Transport Phenomena in Frozen Porous Media: Fid-Bau Portal

Transport Phenomena in Frozen Porous Media

Perfect, E. / Groenevelt, P. H. / Kay, B. D.

Abstract Processes associated with heat and mass transport in porous media at sub-zero temperatures are reviewed within the framework of non-equilibrium thermodynamics. Frozen porous media are considered to be made up of heat, water (in the liquid and solid states), solutes, charge and the soil matrix. Relations between these components are considered under static conditions. It is assumed that the principal of microscopic reversibility can be applied. This provides a basis for the subsequent description of the dynamics of heat and mass transfer in a frozen, non-heaving soil. A general expression is given for the energy dissipation in this system. Flux equations are then derived for each component in terms of direct and coupled driving forces. Direct transport of a component arises from a gradient in some property of that component Coupled transport occurs when flow of one component arises from a gradient in some property of another component. The theoretical relations are compared with published examples of direct and coupled transport in frozen porous media.
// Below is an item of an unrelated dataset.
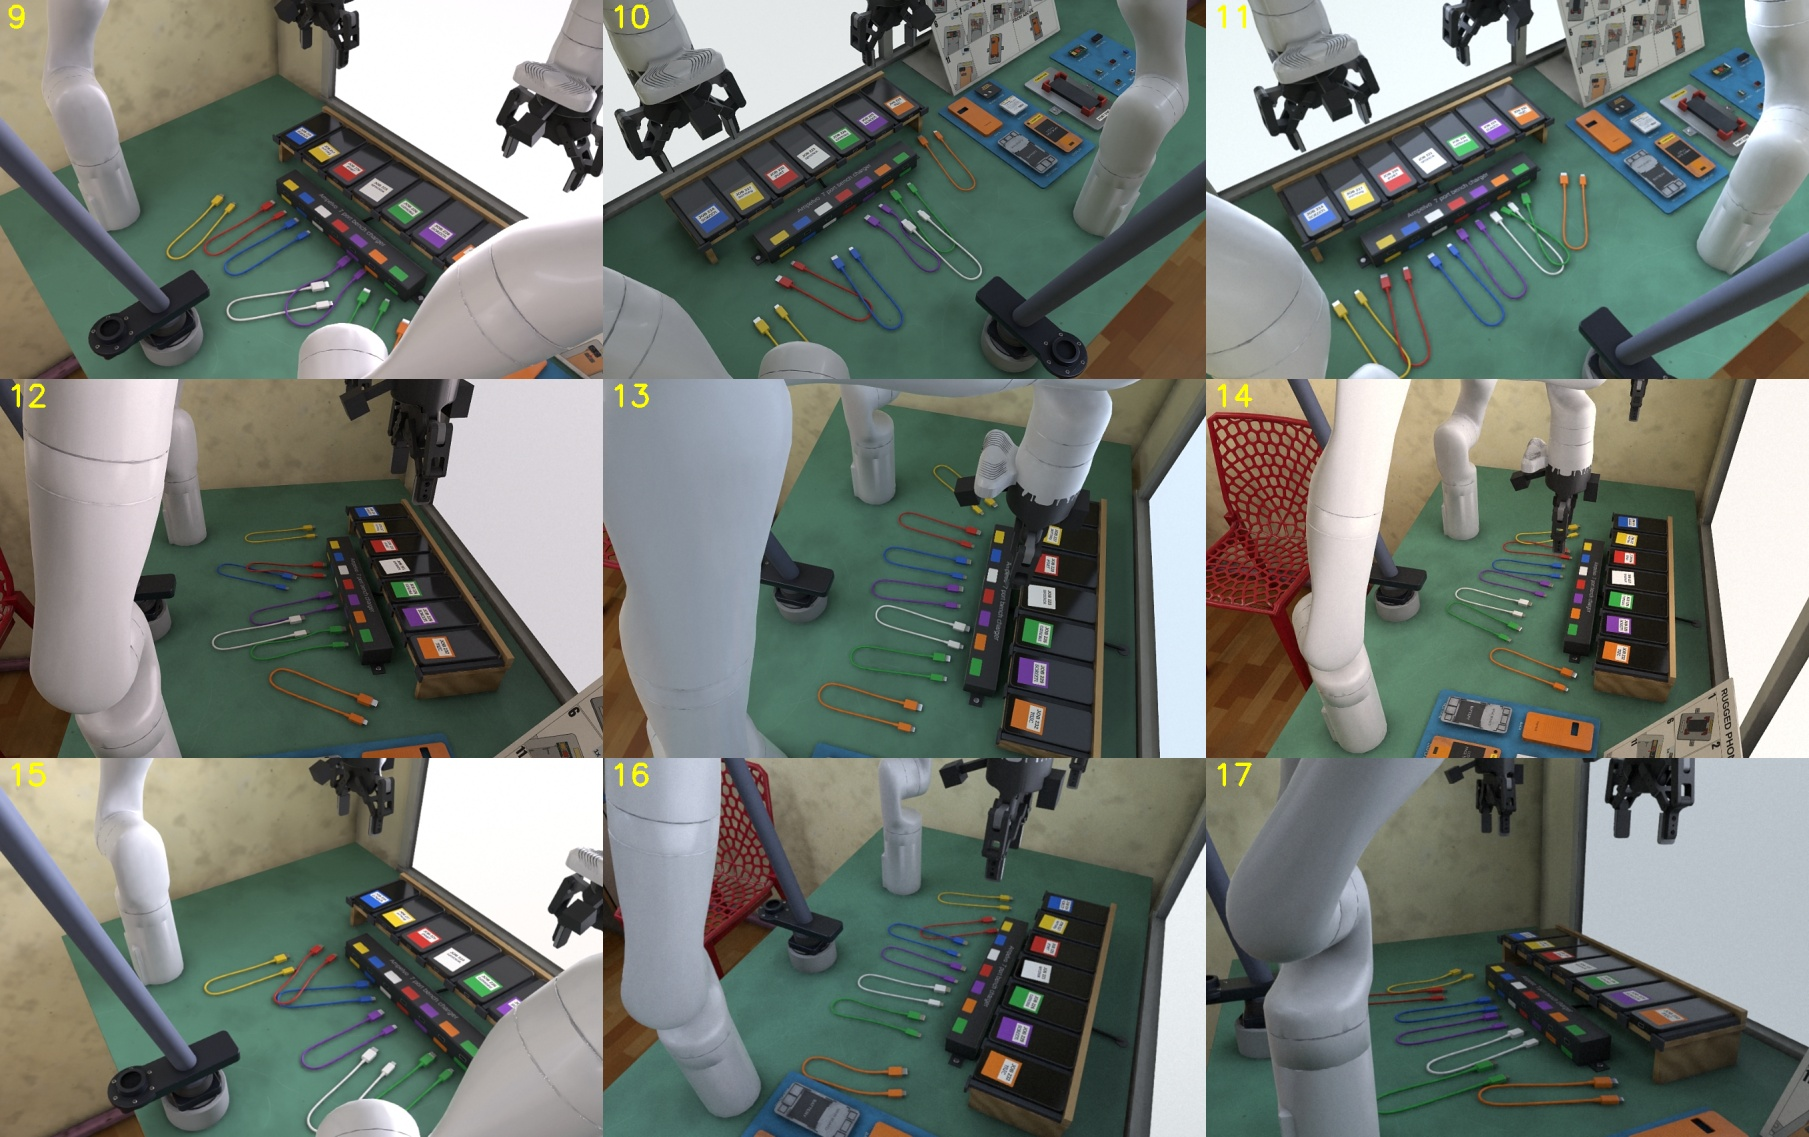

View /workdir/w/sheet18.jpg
Transport of the soil matrix caused by the accumulation of water as ice (i.e. frost heave) is discussed. Several recent frost heave models are examined. A non-equilibrium thermodynamic treatment of this phenomenon is not attempted. However, the methodology is in place and deserves further investigation. Additional recommendations for future research include: testing the assumption of microscopic reversibility, development of methods to measure liquid and ice pressures in pores, determination of the transport coefficients associated with electro-kinetic phenomena, adaption of existing theories to structured and colloidal soils, and clarification of the mechanism of ice segregation behind the warmest zone of lensing.